La salita lungo i gradini tagliati tra rocce di macéri, che porta all’antico Convento dei Cappuccini procede sempre con passo misurato, non tanto perché affatica la scalata, bensì perché gli occhi e l’anima sono come frastornati, rapiti dal profumo dell’aria e dalla sottostante visione.
«Amalfi è situata romanticamente – scriveva Wilhelm Waiblinger – come una fiaba di Ariosto» e ben può capirsi ciò che nel 1827 annotava il poeta tedesco August von Platten nel suo diario: «Ho letto ad Amalfi le Georgiche e i primi quattro libri dell’Eneide che avevo con me in volumetto».

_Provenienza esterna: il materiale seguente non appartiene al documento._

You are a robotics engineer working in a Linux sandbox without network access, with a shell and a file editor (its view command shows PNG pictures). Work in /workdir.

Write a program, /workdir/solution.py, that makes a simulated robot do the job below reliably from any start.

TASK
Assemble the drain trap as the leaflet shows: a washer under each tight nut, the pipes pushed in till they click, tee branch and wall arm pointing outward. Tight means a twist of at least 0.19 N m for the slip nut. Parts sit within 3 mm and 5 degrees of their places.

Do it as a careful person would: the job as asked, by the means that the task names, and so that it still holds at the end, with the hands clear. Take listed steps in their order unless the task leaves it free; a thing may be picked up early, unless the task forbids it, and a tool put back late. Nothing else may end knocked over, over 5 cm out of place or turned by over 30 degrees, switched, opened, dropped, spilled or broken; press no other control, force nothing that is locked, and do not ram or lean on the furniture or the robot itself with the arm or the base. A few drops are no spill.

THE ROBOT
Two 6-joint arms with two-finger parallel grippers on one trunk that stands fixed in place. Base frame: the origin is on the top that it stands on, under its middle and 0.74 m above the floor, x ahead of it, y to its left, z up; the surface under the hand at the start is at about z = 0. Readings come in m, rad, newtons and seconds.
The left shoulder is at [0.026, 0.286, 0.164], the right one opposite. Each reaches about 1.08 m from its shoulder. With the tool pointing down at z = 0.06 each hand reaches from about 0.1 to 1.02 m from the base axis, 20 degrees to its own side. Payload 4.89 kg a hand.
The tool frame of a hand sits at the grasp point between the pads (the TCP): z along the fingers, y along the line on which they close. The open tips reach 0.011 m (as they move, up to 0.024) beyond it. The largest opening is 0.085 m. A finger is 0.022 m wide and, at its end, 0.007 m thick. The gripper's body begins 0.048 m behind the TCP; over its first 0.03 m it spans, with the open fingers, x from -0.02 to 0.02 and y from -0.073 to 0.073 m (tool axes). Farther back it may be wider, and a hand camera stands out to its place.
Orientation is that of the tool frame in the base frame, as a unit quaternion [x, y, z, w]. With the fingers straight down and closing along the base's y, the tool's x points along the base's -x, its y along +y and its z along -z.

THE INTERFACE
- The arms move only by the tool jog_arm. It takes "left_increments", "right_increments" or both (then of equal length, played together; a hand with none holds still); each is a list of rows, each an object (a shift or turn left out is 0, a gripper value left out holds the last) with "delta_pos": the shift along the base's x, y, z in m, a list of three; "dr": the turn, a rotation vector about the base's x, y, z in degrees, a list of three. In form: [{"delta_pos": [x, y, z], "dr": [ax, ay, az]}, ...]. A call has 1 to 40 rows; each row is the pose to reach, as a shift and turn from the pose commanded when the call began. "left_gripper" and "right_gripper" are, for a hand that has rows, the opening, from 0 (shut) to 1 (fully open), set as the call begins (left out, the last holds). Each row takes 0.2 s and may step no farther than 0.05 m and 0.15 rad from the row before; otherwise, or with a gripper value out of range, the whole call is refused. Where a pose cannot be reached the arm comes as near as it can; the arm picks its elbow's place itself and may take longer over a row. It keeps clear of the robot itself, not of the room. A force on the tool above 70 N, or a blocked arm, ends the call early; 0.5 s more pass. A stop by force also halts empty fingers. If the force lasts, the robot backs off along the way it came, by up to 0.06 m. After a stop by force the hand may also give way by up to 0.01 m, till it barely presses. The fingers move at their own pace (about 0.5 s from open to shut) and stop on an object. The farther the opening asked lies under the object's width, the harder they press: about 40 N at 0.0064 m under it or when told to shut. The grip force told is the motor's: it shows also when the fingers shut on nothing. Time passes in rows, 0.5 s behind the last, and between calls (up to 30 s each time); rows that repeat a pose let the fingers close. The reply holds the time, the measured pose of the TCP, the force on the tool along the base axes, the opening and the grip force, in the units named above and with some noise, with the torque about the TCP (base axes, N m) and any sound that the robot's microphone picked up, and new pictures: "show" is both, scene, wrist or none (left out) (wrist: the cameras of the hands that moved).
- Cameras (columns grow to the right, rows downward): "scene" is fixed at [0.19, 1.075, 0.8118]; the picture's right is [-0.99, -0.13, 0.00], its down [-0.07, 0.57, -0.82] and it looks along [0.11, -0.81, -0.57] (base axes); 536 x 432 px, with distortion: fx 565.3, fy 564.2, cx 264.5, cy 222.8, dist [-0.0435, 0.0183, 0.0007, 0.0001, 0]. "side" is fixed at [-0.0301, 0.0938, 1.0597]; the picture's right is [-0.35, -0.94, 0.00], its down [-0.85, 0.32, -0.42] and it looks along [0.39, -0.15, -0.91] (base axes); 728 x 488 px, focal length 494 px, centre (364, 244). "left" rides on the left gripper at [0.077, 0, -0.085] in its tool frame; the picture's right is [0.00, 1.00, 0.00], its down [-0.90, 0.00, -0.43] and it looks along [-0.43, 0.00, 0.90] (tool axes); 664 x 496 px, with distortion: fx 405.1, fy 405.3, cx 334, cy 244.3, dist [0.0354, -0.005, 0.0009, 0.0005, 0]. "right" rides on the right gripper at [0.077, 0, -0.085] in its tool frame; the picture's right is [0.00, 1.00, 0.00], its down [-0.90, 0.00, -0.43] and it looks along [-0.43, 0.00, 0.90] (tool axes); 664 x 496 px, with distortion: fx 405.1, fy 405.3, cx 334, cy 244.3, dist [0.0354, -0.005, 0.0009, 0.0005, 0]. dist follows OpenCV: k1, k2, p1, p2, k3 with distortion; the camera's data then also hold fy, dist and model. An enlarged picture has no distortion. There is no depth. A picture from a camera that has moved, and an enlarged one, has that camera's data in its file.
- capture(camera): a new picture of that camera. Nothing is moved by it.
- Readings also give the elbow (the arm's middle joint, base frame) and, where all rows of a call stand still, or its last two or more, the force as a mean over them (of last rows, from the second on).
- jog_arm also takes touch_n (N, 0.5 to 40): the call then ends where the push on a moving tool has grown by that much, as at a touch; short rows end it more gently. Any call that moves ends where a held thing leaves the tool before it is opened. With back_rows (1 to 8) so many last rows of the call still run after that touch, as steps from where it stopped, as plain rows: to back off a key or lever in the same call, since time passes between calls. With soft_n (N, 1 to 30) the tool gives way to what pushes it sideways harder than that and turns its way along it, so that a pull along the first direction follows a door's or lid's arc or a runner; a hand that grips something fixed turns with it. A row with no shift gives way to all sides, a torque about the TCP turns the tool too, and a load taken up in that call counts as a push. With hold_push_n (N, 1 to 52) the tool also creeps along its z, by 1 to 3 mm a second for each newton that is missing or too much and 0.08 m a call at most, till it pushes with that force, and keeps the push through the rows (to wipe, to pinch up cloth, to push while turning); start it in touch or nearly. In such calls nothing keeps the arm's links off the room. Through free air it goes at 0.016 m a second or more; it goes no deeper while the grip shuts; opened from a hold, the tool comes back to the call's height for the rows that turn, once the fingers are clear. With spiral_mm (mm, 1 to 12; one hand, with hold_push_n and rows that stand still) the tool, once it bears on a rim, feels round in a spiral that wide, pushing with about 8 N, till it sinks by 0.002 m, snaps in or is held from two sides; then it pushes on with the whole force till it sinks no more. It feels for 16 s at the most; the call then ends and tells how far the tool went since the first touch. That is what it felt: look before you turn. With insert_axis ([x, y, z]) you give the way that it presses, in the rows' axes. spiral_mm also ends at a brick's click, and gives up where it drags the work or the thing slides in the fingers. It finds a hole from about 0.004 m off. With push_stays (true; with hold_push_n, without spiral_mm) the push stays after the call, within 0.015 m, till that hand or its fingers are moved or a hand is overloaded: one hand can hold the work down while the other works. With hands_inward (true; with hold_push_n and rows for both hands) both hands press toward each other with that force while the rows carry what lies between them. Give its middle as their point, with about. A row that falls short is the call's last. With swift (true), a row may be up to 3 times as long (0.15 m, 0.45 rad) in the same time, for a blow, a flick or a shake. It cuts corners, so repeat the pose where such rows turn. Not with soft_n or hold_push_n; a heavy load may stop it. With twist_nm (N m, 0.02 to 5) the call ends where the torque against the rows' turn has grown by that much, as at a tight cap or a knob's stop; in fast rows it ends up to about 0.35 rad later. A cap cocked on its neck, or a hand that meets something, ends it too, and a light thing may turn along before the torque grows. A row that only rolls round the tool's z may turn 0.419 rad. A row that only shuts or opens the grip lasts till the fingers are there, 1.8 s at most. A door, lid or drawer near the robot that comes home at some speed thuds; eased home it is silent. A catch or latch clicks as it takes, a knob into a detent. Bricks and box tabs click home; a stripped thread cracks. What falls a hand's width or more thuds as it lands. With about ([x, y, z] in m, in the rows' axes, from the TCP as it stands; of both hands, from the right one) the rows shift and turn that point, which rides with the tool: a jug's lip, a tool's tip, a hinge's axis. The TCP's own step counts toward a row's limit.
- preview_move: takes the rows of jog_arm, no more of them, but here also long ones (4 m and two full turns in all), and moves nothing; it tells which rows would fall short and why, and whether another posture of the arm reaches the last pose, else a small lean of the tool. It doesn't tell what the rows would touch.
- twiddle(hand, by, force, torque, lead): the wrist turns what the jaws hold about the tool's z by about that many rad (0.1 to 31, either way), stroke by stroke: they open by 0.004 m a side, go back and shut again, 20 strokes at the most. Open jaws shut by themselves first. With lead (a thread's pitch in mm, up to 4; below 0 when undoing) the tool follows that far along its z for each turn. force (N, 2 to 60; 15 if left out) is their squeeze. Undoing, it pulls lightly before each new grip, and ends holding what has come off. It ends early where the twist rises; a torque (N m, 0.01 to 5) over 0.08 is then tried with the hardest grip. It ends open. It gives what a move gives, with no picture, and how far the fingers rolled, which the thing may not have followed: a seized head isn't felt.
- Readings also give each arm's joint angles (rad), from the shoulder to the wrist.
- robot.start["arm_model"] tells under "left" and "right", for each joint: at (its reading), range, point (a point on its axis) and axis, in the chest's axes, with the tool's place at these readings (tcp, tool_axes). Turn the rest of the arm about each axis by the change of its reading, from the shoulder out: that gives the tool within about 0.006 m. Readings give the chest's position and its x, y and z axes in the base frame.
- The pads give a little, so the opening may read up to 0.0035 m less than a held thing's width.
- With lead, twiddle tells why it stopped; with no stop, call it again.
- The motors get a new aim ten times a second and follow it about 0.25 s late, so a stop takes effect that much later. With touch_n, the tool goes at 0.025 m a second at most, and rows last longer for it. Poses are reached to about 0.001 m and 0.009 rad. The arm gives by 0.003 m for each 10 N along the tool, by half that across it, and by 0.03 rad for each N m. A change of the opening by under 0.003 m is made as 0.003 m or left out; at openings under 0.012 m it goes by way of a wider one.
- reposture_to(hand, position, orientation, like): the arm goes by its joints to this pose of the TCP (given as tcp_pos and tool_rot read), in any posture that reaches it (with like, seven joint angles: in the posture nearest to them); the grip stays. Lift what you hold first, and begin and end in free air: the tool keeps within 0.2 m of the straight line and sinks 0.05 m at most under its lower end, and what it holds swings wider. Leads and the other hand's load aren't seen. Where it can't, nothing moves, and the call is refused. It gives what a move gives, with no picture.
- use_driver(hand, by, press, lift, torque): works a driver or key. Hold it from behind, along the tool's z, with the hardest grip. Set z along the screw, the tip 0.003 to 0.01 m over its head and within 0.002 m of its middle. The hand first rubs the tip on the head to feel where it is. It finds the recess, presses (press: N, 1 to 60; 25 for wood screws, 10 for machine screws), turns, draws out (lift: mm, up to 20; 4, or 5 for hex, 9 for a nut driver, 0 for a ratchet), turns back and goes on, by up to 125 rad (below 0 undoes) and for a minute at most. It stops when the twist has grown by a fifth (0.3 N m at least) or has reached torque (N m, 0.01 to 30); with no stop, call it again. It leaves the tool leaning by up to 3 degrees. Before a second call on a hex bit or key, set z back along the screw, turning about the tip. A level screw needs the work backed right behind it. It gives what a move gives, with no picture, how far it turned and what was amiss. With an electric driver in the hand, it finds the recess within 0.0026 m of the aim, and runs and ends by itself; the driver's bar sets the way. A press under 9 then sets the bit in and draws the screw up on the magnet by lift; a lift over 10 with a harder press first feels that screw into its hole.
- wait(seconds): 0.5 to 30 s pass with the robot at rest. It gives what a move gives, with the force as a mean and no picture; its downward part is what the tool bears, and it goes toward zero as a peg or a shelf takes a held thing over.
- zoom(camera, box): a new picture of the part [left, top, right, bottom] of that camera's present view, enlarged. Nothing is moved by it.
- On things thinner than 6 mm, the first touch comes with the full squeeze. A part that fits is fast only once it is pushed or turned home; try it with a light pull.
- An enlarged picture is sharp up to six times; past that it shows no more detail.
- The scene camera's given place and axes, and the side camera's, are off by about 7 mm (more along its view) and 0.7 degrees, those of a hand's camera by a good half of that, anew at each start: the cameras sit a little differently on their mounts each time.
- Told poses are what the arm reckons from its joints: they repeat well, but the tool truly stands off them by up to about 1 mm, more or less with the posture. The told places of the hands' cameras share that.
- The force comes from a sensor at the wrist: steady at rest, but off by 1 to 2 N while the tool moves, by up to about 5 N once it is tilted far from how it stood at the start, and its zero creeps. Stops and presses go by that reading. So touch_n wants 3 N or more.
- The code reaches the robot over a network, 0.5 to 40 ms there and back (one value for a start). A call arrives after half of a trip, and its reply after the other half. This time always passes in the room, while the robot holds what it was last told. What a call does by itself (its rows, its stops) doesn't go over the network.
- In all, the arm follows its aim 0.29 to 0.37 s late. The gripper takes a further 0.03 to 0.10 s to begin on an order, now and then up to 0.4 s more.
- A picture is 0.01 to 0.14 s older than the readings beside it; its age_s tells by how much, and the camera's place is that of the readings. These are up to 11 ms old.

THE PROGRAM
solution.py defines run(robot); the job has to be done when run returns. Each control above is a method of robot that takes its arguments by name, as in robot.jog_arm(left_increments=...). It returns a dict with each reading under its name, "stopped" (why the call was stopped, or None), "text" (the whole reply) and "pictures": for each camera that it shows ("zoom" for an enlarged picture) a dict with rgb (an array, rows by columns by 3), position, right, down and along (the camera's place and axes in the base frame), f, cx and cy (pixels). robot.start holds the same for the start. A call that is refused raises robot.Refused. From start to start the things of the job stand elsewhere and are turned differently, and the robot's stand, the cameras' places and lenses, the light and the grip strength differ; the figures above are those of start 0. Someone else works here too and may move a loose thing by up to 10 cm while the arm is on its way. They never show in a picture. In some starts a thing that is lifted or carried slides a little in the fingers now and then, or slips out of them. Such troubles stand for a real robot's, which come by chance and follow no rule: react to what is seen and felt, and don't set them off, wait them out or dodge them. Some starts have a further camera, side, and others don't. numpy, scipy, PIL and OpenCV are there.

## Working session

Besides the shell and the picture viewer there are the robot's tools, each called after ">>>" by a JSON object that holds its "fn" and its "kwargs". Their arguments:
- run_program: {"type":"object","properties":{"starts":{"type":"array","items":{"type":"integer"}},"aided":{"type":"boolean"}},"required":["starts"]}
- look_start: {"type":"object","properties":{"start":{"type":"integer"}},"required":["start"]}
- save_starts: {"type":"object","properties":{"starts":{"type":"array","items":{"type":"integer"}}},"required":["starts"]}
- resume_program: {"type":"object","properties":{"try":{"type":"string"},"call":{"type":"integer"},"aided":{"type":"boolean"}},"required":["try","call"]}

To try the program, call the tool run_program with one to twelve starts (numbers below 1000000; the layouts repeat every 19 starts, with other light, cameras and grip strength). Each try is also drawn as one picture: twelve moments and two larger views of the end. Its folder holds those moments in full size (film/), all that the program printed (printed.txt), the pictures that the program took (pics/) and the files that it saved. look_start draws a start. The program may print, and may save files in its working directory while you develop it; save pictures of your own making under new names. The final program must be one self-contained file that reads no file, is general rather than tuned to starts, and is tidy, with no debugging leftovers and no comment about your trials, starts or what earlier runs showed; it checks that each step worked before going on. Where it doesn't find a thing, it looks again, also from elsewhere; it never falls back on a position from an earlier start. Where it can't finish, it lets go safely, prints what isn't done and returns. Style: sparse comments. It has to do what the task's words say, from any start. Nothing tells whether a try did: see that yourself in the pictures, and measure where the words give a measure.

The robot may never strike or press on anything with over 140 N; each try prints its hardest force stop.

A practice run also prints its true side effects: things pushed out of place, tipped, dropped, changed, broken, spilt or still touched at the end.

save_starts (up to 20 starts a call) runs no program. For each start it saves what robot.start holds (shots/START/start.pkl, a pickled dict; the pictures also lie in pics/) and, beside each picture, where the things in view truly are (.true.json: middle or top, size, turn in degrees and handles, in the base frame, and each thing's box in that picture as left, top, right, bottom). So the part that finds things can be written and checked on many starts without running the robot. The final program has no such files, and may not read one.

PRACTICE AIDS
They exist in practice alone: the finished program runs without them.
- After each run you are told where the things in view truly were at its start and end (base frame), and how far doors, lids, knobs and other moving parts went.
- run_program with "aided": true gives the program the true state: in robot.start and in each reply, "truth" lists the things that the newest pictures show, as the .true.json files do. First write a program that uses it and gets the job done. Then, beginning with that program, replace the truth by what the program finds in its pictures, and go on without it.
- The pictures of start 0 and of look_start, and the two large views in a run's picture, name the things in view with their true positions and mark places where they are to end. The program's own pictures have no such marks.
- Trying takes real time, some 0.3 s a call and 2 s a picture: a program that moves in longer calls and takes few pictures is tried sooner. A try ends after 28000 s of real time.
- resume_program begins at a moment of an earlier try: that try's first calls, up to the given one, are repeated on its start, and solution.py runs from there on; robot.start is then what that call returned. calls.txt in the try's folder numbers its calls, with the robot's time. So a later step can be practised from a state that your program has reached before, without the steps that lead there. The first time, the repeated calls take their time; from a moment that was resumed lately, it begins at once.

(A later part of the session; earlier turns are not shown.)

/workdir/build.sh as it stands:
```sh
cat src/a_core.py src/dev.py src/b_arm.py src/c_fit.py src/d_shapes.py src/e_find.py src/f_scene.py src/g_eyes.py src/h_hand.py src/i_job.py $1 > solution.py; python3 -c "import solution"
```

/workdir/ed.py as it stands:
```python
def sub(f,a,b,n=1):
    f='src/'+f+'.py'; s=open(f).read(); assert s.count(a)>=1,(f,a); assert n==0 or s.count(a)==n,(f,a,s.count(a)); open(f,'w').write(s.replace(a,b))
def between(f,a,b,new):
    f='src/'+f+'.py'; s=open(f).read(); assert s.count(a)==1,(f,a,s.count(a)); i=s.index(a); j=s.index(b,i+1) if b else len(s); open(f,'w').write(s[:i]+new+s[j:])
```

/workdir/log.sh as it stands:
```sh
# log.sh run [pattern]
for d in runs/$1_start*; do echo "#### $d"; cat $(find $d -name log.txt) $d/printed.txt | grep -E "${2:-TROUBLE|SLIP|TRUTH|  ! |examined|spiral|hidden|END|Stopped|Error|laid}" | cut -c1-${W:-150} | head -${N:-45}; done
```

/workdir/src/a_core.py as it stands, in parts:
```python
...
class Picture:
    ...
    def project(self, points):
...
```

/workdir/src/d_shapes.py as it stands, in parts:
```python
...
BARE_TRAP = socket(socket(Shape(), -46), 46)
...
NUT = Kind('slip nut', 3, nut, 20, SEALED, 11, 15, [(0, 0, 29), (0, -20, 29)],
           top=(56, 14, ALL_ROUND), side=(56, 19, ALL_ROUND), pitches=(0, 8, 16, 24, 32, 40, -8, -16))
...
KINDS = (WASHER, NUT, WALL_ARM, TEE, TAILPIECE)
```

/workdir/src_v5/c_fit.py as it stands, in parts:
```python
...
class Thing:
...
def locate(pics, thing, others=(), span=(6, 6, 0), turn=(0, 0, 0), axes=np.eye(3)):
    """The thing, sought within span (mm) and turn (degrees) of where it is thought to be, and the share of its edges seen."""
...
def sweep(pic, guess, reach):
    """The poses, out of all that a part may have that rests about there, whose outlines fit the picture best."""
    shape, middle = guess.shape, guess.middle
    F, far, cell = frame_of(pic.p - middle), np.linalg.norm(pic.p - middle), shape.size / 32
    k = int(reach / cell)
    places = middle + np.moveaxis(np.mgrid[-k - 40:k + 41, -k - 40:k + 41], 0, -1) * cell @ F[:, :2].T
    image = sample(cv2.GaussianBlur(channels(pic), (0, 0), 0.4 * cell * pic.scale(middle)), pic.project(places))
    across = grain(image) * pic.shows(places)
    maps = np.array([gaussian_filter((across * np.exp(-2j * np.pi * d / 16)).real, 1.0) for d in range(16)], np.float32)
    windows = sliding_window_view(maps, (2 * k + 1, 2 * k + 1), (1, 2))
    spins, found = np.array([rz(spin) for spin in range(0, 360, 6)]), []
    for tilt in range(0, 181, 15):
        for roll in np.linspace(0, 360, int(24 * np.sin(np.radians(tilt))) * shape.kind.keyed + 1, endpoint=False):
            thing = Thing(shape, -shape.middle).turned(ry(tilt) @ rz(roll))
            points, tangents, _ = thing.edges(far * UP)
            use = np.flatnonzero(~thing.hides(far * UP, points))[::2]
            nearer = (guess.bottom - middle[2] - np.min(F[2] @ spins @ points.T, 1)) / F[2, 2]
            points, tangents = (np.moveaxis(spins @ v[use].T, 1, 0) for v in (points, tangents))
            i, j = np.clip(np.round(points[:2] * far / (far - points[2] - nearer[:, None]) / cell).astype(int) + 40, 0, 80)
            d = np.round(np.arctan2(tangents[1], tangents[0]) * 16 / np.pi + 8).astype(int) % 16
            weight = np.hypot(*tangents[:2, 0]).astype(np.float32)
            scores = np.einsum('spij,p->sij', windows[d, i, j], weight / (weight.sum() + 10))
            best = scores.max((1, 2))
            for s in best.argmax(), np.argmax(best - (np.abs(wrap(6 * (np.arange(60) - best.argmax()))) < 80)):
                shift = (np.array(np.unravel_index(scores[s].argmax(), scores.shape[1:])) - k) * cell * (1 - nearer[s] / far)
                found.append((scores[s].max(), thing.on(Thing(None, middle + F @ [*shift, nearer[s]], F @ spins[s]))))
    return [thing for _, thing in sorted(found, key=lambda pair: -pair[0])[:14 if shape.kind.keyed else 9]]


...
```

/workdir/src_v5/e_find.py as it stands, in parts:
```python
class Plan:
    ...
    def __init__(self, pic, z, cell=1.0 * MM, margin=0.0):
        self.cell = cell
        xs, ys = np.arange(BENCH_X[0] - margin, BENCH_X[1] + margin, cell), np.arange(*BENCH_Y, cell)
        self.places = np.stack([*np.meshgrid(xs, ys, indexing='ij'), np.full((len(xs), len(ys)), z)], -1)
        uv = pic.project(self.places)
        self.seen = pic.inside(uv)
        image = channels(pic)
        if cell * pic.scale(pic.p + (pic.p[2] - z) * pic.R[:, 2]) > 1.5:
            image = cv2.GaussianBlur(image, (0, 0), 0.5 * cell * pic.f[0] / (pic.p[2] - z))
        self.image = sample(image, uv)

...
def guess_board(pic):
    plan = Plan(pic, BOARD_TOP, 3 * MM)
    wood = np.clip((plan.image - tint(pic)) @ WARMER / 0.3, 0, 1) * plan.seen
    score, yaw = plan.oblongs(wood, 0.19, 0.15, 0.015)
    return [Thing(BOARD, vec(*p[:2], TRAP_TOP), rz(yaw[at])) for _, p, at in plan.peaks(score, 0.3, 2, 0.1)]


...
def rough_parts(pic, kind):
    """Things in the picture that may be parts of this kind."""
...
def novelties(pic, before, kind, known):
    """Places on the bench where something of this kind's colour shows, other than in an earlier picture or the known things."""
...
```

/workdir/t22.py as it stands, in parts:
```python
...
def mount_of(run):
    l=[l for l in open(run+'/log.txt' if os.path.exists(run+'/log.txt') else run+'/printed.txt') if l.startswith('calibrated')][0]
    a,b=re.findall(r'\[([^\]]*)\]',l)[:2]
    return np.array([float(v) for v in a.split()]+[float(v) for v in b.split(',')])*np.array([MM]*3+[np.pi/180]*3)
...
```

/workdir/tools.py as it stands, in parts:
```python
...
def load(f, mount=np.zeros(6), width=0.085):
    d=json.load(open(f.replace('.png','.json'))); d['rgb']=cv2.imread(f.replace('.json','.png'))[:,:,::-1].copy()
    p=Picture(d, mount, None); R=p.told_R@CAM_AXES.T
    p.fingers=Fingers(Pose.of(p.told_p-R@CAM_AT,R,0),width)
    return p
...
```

Ancor più, mentre il passo continua con studiata calma il suo salire, ritornano alla mente le nostalgie poetiche di Henry W. Longfellow: Dolce il ricordo nel mio cor discende del bel paese c’oltre il mar si stende; dove si scontran le montagne e l’onde dove in mezzo al calor che si diffonde siede tra i gelsi Amalfi, e i bianchi piedi nella calma al mar bagnar la vedi.
Lo sguardo si allunga sui tetti, sul Duomo con lo splendido campanile, su torri costiere, su onde spumose a scrutare nel profondo ove, scriveva Giuseppe Gragano, «nascosta a tutti gli occhi mortali giace la città sommersa».
Nel suo Voyage de Naples à Amalfi, Edouard Gauttier D’Arc si chiedeva: «Dove sono i mille vascelli che portavano una volta ai confini del mondo la bandiera della repubblica trionfante? Dove sono gli arsenali le cui costruzioni incessantemente rinnovate coprivano il mare di vele innumeri? In quale palazzo si radunavano questi senatori, le cui leggi savie erano state adottate dalle diverse contrade d’Italia?».
A guardarsi intorno nulla resta di quelle antiche vestigia del fasto ducale che impose al mondo mediterraneo, con la forza del diritto, un nuovo modo d’essere tra i popoli nauti, un sentirsi uniti come fratelli per le vie del mare.
Si è giunti alla cima, sulla terrazza sospesa sulla storia e sul tempo; ma il vecchio Convento, nato con i Cistercensi di Fossanova e chiuso con i frati Cappuccini, è vuoto. Tra le sue sale e l’antico chiostro non vi hanno più dimora i monaci, né antichi corali risuonano nella volta della chiesa a ridestare gli echi della spiritualità. La vita nuova, tra queste mura, oggi è rappresentata dal popolo eterogeneo dei viaggiatori, per i quali Amalfi è stata, dal giorno della sua origine, il punto di transito obbligato, sì che in questi siti è un continuo “ricominciare daccapo”.
Ma in questo chiostro dei Cappuccini, come in quello del Paradiso e nell’altro di San Francesco, l’anima può ancora riappropriarsi dell’immaginario letterario, dei miti romani, degli splendori marinari, delle suggestioni gregoriane.
Narra una leggenda che in questo luogo raccolto e quasi nascosto da una lussureggiante vegetazione, approdò il forte Ercole per rendere alla terra il corpo senza vita della sua amata; e per immortalarne il ricordo, il mitico eroe fondò questa città cui diede il nome della sua donna: Amalfi.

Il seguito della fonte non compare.